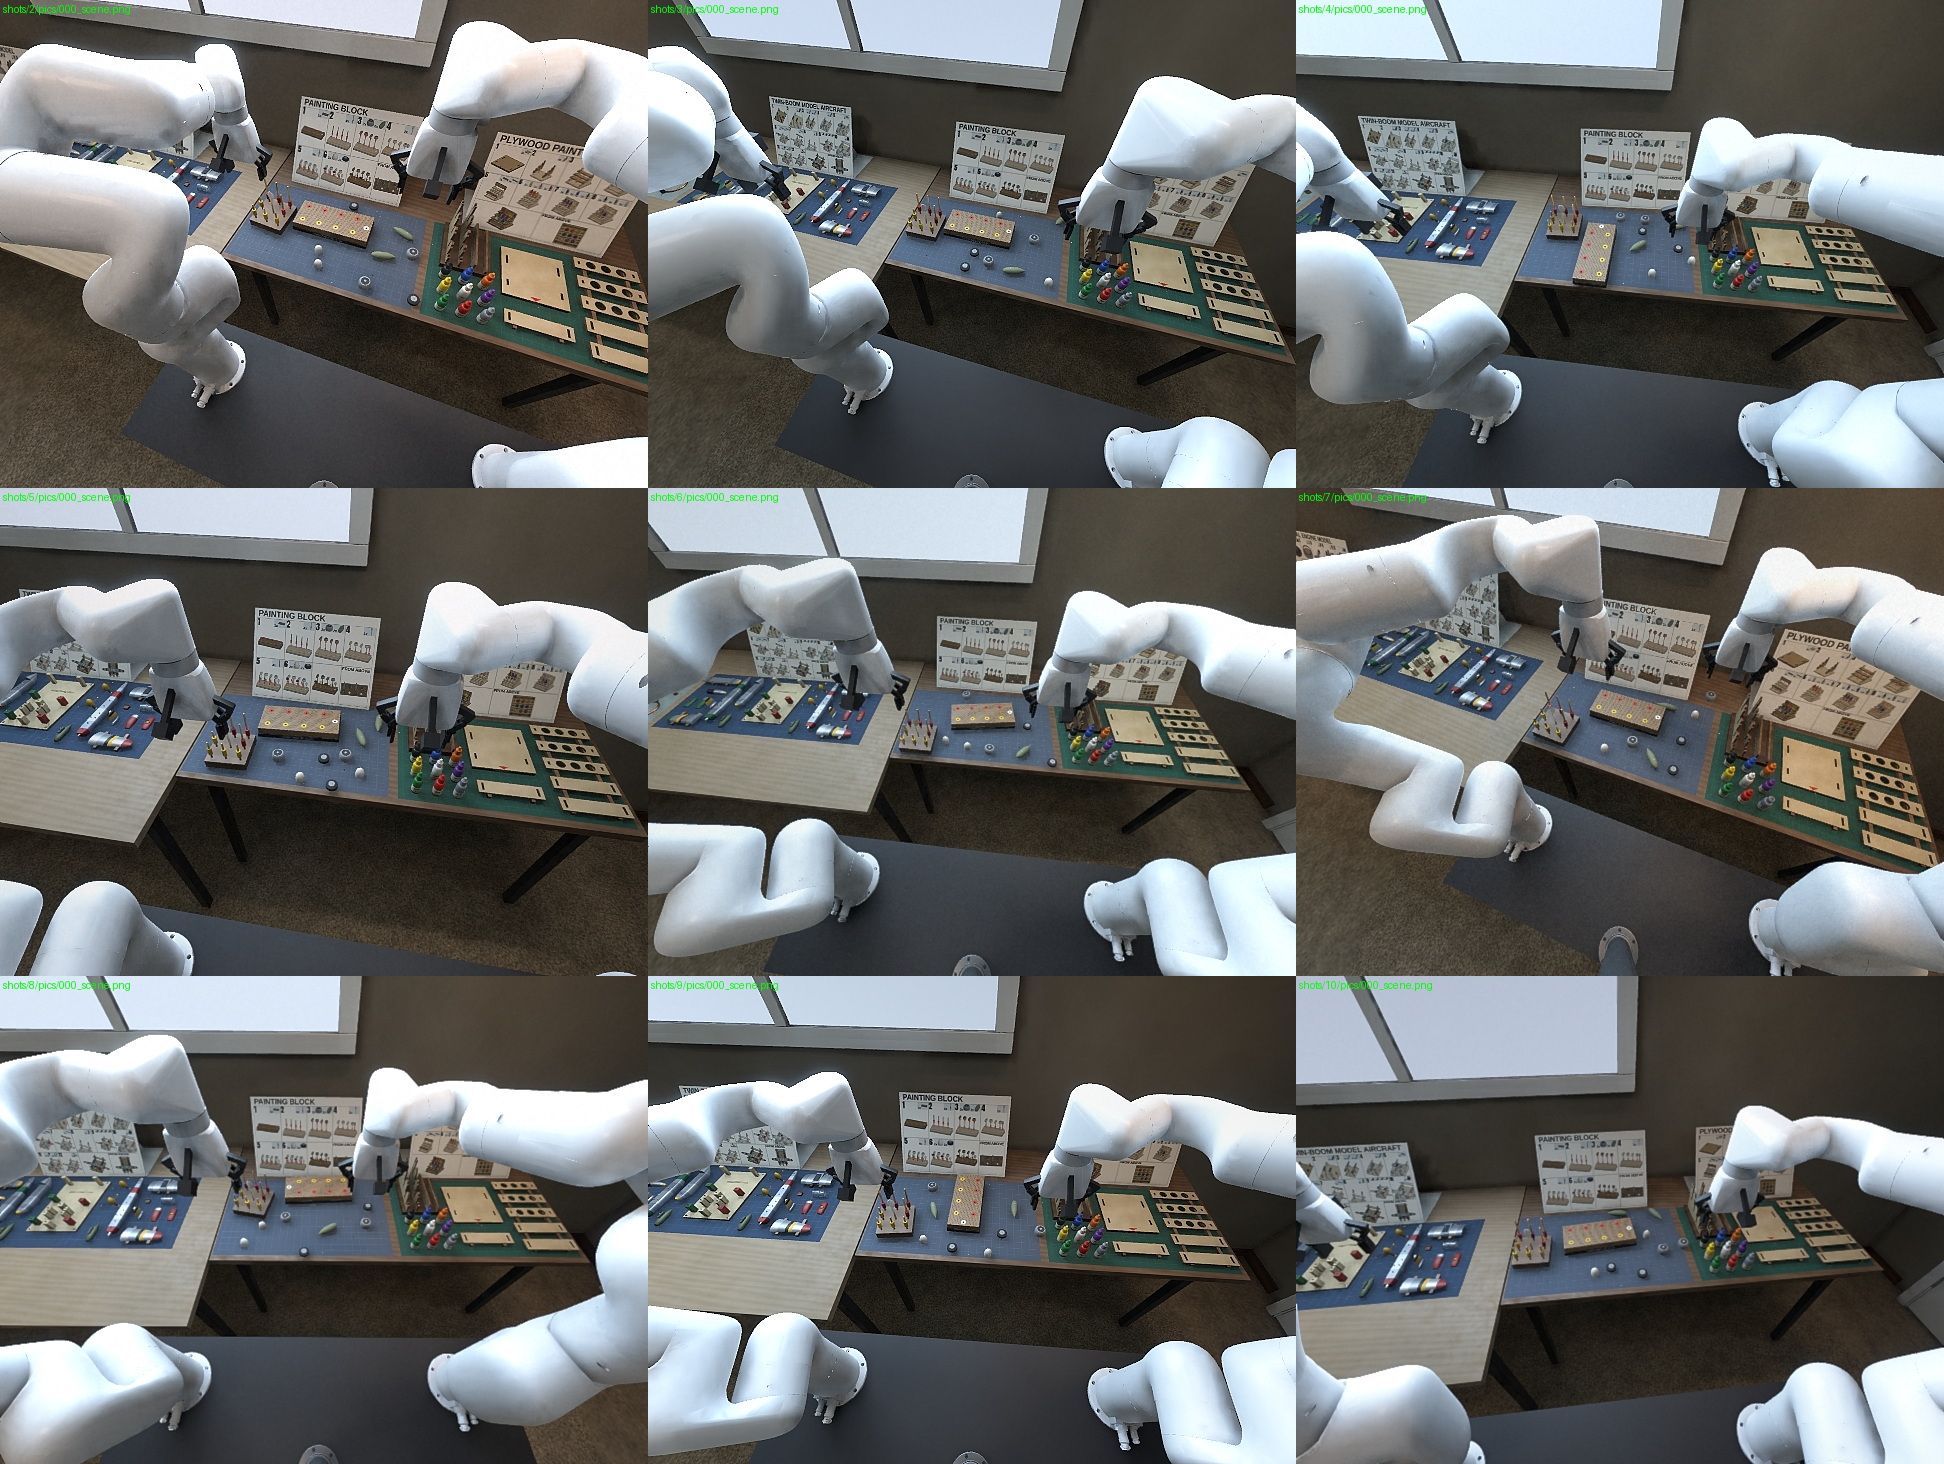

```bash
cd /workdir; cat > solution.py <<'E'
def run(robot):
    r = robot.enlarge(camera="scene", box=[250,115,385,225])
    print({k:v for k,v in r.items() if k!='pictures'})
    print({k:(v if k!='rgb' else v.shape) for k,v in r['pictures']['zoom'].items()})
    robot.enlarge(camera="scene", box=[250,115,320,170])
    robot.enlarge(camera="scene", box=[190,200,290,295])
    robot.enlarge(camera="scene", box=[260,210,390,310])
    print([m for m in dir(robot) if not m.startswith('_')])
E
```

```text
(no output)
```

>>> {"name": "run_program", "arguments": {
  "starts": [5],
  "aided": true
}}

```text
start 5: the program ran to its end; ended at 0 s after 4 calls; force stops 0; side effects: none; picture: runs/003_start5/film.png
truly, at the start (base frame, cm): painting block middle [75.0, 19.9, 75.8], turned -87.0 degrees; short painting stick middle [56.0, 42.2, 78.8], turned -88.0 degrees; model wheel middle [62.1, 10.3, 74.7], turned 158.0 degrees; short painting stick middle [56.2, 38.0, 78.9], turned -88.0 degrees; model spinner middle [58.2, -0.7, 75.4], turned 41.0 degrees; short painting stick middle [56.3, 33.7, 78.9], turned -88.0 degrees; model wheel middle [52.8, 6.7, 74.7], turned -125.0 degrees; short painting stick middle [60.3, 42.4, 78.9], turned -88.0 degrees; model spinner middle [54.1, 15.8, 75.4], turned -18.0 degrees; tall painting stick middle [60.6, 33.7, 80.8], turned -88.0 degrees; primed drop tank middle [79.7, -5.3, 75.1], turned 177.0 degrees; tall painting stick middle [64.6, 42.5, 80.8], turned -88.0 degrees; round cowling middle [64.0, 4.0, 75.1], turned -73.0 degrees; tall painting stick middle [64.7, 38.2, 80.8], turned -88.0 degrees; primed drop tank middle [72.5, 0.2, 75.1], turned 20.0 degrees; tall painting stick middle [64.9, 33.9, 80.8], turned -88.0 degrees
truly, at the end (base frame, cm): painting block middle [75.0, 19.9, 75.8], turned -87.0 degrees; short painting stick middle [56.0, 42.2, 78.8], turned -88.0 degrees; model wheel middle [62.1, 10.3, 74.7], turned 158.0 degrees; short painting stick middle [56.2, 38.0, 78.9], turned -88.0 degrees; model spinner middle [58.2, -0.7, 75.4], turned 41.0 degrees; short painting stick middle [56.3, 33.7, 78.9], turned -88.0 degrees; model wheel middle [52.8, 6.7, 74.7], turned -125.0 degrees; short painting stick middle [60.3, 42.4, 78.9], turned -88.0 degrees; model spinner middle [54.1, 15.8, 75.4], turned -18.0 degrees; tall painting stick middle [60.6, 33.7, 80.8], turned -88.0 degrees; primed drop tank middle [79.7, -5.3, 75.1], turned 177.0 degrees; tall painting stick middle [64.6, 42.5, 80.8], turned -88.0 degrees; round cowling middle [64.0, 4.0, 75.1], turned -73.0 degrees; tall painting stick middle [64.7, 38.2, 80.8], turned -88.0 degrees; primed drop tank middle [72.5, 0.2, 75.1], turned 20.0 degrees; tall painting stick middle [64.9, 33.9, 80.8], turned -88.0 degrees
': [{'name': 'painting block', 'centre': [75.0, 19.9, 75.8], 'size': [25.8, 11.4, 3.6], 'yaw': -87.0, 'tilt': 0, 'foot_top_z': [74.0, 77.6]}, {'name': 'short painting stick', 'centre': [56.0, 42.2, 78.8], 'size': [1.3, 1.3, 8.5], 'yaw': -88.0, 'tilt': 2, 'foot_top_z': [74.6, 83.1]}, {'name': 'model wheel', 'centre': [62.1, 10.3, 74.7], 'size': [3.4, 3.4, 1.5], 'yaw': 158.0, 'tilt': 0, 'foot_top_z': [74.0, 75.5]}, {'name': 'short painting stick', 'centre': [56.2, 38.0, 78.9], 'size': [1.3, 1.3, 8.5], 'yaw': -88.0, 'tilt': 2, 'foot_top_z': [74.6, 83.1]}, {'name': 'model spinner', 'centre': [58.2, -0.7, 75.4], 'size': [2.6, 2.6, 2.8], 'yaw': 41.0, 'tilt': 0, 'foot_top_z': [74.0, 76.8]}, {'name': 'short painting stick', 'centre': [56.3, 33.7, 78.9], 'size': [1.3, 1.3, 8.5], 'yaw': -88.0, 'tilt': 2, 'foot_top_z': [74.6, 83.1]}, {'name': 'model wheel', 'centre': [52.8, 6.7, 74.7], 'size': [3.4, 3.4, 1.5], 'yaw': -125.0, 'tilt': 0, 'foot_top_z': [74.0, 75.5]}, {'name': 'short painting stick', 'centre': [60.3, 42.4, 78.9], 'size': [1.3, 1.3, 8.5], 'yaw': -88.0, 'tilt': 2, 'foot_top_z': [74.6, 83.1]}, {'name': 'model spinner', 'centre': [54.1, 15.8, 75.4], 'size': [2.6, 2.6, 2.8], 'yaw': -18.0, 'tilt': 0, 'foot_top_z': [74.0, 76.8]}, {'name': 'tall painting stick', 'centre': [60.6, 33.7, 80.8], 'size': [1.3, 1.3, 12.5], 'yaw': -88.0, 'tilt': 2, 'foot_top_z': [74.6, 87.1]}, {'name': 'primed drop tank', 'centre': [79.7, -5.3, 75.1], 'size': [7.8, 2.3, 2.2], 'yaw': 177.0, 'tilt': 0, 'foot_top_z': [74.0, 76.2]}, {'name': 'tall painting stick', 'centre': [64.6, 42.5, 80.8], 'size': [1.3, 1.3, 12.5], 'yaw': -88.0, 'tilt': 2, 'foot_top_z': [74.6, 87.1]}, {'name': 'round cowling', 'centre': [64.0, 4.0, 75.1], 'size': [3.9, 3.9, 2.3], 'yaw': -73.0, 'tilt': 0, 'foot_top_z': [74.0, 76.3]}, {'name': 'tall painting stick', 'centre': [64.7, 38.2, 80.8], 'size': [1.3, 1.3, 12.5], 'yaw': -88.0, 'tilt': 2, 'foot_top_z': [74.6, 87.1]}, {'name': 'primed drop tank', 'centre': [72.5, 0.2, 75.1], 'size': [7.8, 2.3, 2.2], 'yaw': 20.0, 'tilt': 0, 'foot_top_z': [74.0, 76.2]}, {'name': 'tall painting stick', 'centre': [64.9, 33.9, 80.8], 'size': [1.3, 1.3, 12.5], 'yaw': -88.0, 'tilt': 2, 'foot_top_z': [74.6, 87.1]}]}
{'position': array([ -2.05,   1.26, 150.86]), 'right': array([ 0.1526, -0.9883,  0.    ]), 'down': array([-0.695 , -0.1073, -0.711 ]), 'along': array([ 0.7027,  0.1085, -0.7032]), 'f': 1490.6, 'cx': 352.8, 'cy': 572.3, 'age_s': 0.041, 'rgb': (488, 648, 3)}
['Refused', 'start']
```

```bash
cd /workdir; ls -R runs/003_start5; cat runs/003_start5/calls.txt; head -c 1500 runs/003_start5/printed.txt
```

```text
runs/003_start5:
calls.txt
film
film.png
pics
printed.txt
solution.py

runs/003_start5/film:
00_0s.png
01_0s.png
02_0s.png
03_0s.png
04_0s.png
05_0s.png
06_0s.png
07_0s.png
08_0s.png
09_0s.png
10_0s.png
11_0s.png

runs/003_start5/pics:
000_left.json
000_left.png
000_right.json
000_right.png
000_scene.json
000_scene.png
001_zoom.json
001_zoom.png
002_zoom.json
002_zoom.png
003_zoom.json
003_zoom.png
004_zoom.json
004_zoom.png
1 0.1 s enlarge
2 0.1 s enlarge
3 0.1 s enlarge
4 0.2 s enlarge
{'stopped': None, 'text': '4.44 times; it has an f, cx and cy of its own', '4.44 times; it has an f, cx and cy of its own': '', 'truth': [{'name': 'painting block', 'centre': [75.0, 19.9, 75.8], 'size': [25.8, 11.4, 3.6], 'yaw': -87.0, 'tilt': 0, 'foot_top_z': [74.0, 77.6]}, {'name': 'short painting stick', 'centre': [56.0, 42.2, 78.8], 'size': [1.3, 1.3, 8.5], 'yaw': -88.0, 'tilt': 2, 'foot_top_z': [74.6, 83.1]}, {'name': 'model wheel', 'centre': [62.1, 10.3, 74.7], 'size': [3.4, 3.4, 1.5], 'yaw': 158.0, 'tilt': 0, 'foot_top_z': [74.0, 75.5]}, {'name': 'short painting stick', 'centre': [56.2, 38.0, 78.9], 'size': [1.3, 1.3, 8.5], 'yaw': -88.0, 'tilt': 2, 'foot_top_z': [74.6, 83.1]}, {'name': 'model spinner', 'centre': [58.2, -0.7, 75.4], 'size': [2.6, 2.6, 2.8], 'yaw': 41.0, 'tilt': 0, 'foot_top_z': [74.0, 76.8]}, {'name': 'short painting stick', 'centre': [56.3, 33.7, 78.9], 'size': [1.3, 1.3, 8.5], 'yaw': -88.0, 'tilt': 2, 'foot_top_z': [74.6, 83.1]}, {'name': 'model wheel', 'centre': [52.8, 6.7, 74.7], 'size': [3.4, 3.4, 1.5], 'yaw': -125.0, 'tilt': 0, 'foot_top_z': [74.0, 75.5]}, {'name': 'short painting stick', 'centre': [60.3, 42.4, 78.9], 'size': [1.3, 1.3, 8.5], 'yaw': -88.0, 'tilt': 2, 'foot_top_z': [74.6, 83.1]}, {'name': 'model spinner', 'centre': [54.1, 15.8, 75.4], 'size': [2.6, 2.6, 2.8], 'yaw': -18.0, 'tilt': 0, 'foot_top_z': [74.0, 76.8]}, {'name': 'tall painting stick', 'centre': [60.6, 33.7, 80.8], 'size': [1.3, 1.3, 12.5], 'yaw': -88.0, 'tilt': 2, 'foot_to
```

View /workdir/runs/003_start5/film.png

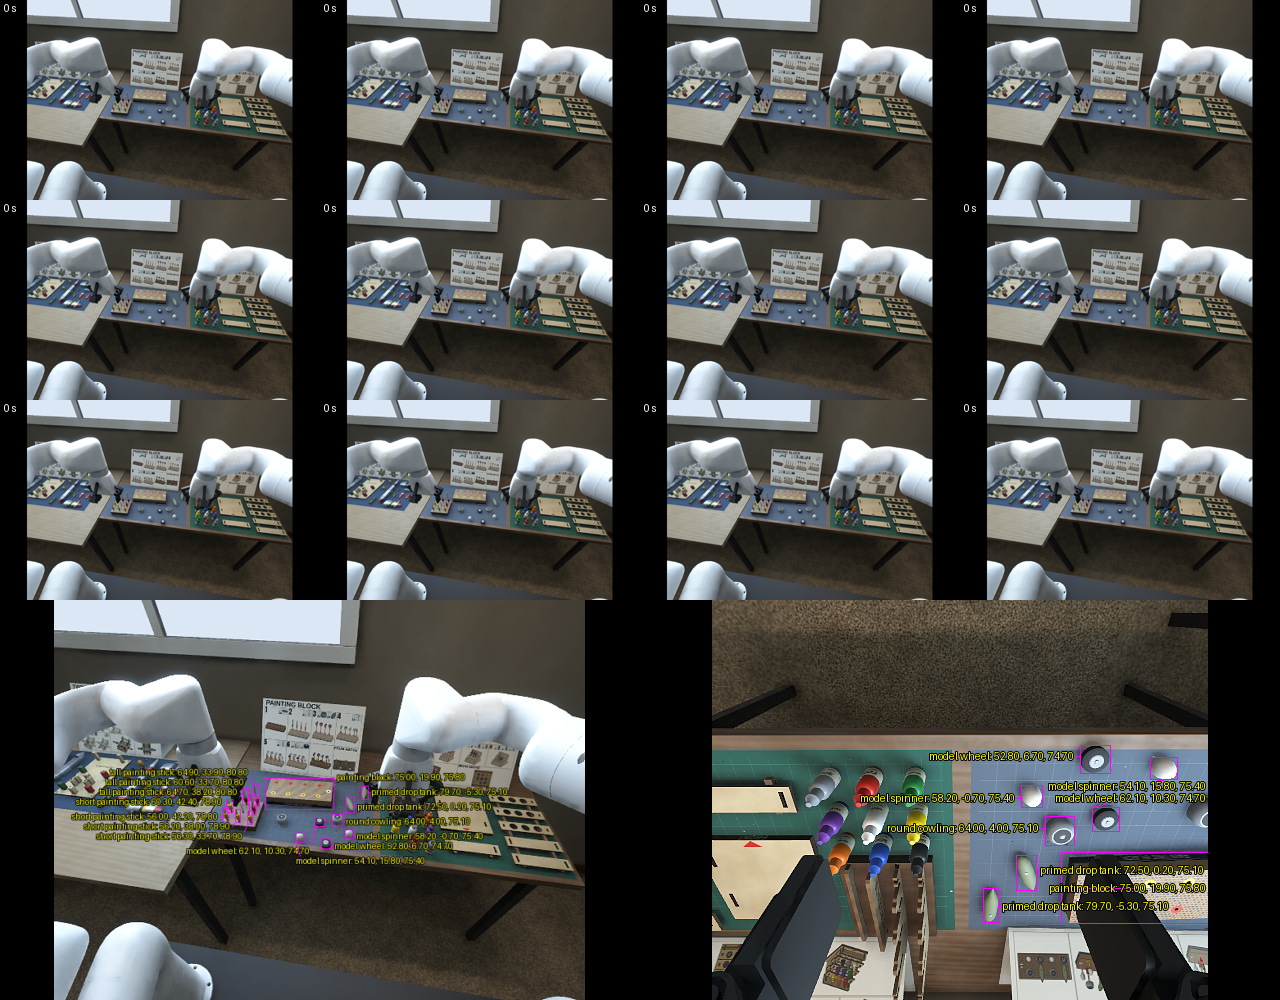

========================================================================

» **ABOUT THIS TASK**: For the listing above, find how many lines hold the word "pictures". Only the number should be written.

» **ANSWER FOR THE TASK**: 2